Enterprise architecture is critical to effective IT governance. EA establishes the baseline and target architectures and the transition plan and enforces these through the EA Board, who conducts technical reviews of proposed new IT projects, products, and standards. EA guides the organization to performance results, business-technology alignment, information sharing and accessibility, systems interoperability and component reuse, technology standardization and simplification, and security, including confidentiality, integrity, availability, and privacy.
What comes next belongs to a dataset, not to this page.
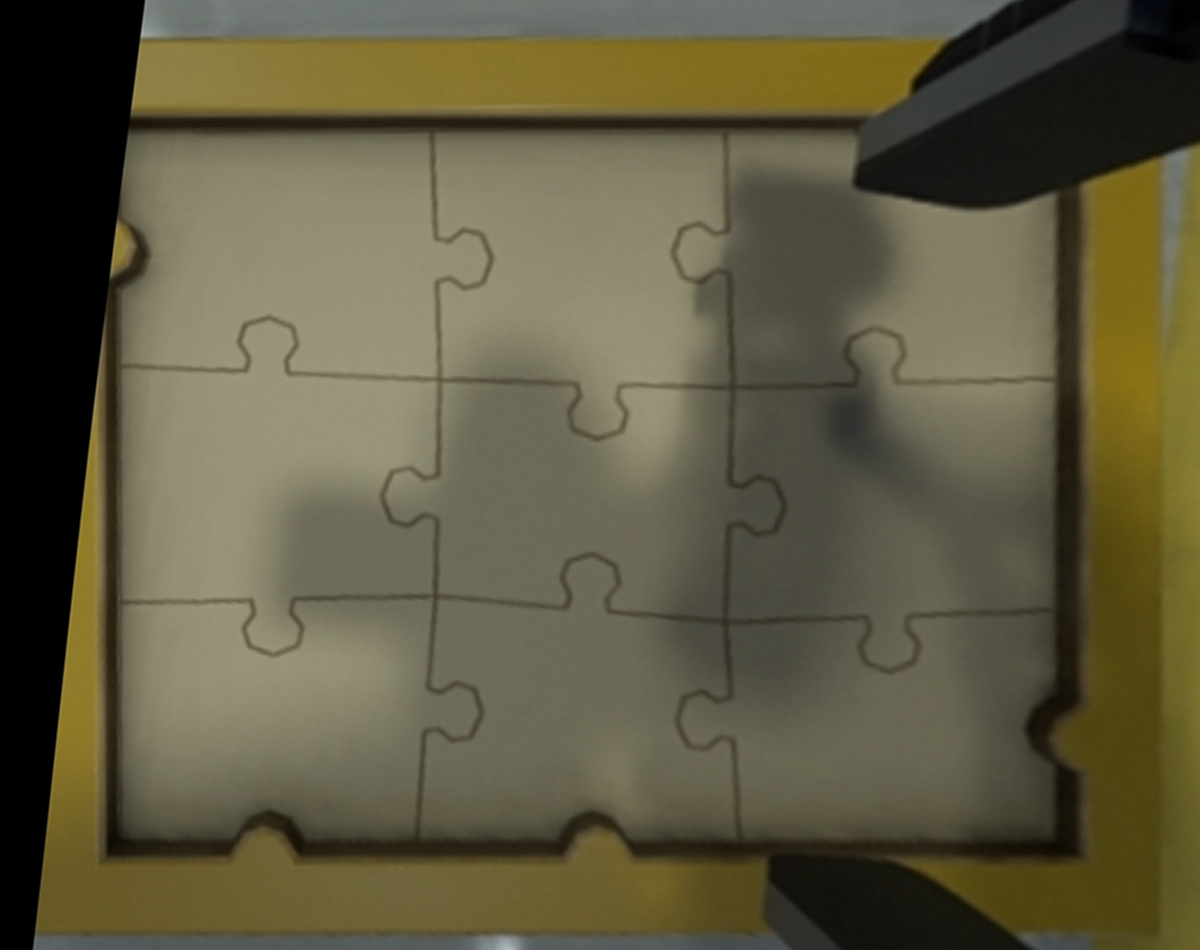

In short, EA ensures information transparency of business and technology to enhance organizational decision-making.
But what happens when organizational governance, whether EA governance or corporate boards, that is supposed to ensure transparency, does not?
The Wall Street Journal, 14 January 2008, reports “Why CEOs Need to Be Honest with Their Boards.”
“People who have spent time in corporate boardrooms say honest communication is often lacking between CEOs and their fellow directors. ‘Communication and transparency being a problem is more the rule rather than the exception.’”
Sometimes this makes headlines, such as when CEOs conduct activities without informing or getting permission from their directors, such as:
- Backdating stock options
- Holding merger and acquisition talks
- Trying to solve problems independently that need to be vetted
“‘Many times it’s the thing not said, or overly optimistic positioning that gets CEOs in trouble’…as leaders, they want to take charge and inspire confidence, even when things are turning sour. But that instinct can lead them to be less than forthcoming about problems—which can snowball into severe tensions with directors.”
CEOs who do not keep their board up-to-date do so at their own peril—“In 2006, 31.9% of CEOs who stepped down world-wide did so due to conflicts with the board…the forced departures were ‘nearly always because of transparency issues…[this leads to a] slow deterioration of trust, so the termination is generally packaged as a ‘loss of confidence.’”
Things have definitely changed in the relationship between boards and CEOs─ “‘There used to be a bright, clear line: We, the management made the decision and they, the board, reviewed and approved those decisions”…that bright, clear line has gotten really fuzzy now.”
Why does the CEO resist this transparency with the board?
“It’s the CEO’s job to ‘put a good face on things to mobilize and drive the changes that any company needs going forward…this requires inspiring people and giving them confidence that if you only make this last push you will get there.” CEO’s don’t want to admit that things are not progressing as expected. They don’t want to concede that they don’t have all the answers.
What’s the lesson here for User-centric EA?
We can’t think that we have all the answers. Collaboration, vetting, and information transparency is critical to enabling better decision-making. Whether information transparency is coming from EA to business and technical information stakeholders or from the CEO to his board of directors, information transparency inspires trust and “breeds self-correcting behavior” (as the U.S. Coast Guard Commandant often reminds us). Hiding problems, being overly optimistic or self-reliant, or working in stealth are not the cornerstones for good enterprise governance. Rather, openness and frankness about program, projects, products, and plans (EA or otherwise) enables good governance. Hearing opposing points of views leads to better decision-making. Even if it is sometimes painful to hear or slows down the process some; a little enterprise introspection goes a long way to improving the end result.